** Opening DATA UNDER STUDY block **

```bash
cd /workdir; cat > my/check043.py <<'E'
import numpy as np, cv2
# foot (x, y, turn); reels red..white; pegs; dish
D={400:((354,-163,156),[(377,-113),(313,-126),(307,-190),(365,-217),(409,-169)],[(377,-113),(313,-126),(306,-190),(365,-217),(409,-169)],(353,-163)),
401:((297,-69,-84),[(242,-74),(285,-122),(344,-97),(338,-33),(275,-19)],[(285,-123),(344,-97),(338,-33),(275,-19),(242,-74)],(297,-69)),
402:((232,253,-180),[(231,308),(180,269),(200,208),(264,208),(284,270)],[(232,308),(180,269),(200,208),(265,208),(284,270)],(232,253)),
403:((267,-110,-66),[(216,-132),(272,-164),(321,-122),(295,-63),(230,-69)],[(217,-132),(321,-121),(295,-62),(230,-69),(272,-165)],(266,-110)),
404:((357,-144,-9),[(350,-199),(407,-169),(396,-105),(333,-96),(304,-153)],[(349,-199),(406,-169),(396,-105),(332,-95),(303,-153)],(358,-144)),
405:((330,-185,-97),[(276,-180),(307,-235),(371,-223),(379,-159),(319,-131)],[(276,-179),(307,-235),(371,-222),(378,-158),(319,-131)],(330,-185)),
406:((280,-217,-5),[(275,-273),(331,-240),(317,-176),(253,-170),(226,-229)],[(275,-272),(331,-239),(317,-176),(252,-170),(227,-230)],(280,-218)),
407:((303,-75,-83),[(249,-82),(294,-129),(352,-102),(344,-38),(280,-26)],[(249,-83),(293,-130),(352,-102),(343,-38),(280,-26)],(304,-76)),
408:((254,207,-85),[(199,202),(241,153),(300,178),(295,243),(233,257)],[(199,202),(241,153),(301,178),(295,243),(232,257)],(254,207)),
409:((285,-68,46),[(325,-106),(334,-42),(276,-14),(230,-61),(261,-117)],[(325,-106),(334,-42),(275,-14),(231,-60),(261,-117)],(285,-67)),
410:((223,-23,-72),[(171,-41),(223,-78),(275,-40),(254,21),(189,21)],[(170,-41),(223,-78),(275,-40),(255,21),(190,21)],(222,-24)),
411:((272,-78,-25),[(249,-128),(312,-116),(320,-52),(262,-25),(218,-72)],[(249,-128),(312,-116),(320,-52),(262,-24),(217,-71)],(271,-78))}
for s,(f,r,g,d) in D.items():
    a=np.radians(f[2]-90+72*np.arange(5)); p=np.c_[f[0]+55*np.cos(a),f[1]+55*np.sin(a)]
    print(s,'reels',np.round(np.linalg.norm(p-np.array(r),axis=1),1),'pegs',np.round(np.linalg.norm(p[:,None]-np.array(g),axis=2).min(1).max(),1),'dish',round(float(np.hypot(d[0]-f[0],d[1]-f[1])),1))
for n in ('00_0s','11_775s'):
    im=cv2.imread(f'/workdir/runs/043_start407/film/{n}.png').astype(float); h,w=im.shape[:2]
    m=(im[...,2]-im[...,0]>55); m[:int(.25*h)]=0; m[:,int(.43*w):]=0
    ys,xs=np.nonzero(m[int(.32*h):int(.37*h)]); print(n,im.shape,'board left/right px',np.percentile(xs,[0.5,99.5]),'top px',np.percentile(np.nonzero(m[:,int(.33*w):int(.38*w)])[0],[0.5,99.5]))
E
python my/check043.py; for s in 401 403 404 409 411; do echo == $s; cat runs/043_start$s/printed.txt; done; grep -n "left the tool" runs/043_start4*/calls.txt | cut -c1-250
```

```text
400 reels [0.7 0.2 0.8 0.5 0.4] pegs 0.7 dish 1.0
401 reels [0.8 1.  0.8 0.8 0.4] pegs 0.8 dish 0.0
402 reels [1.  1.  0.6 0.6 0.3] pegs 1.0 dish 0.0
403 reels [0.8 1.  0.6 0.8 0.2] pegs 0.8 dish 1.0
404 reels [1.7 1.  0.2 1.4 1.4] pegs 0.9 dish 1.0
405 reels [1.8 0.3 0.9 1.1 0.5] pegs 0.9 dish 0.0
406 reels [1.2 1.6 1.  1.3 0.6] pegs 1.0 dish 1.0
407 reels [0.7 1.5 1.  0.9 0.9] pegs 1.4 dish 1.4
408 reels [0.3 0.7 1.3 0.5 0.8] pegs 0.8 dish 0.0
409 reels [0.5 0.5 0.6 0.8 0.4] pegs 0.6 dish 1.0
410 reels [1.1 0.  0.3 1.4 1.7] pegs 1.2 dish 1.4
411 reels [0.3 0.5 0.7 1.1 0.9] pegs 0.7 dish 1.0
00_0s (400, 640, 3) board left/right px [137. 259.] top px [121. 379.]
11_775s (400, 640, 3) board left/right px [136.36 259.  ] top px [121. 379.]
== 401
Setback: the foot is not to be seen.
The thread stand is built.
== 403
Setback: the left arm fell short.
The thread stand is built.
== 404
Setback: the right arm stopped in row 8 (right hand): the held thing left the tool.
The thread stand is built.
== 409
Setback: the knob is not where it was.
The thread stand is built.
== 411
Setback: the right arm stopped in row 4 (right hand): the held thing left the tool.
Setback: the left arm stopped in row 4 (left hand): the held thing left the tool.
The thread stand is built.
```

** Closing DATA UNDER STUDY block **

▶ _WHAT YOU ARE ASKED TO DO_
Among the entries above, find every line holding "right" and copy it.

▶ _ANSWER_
    ys,xs=np.nonzero(m[int(.32*h):int(.37*h)]); print(n,im.shape,'board left/right px',np.percentile(xs,[0.5,99.5]),'top px',np.percentile(np.nonzero(m[:,int(.33*w):int(.38*w)])[0],[0.5,99.5]))
00_0s (400, 640, 3) board left/right px [137. 259.] top px [121. 379.]
11_775s (400, 640, 3) board left/right px [136.36 259.  ] top px [121. 379.]
Setback: the right arm stopped in row 8 (right hand): the held thing left the tool.
Setback: the right arm stopped in row 4 (right hand): the held thing left the tool.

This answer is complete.